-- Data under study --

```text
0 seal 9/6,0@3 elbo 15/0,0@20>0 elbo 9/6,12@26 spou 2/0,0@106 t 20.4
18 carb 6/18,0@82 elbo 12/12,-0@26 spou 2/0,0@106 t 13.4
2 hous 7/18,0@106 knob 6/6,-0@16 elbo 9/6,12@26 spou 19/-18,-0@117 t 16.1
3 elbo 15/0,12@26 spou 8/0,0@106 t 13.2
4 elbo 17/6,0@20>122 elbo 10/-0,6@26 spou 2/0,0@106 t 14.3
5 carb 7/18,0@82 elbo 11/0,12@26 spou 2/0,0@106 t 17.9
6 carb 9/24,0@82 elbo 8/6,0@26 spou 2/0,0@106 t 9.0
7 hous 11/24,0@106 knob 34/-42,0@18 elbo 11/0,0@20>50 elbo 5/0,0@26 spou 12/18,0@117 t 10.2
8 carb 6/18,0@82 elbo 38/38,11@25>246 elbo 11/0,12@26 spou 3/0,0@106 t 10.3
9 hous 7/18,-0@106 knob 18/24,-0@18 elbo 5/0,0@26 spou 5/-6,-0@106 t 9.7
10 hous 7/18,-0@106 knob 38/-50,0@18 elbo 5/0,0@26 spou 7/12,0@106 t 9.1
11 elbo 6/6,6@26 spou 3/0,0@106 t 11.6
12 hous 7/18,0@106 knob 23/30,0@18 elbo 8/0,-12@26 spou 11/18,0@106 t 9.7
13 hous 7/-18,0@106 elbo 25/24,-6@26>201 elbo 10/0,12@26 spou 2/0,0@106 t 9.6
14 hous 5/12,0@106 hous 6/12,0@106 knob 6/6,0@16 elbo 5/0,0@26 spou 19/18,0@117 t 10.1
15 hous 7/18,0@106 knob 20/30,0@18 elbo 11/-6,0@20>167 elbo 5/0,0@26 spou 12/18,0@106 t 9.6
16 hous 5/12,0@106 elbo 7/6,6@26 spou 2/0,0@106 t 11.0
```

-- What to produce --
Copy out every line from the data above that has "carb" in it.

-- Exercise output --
18 carb 6/18,0@82 elbo 12/12,-0@26 spou 2/0,0@106 t 13.4
5 carb 7/18,0@82 elbo 11/0,12@26 spou 2/0,0@106 t 17.9
6 carb 9/24,0@82 elbo 8/6,0@26 spou 2/0,0@106 t 9.0
8 carb 6/18,0@82 elbo 38/38,11@25>246 elbo 11/0,12@26 spou 3/0,0@106 t 10.3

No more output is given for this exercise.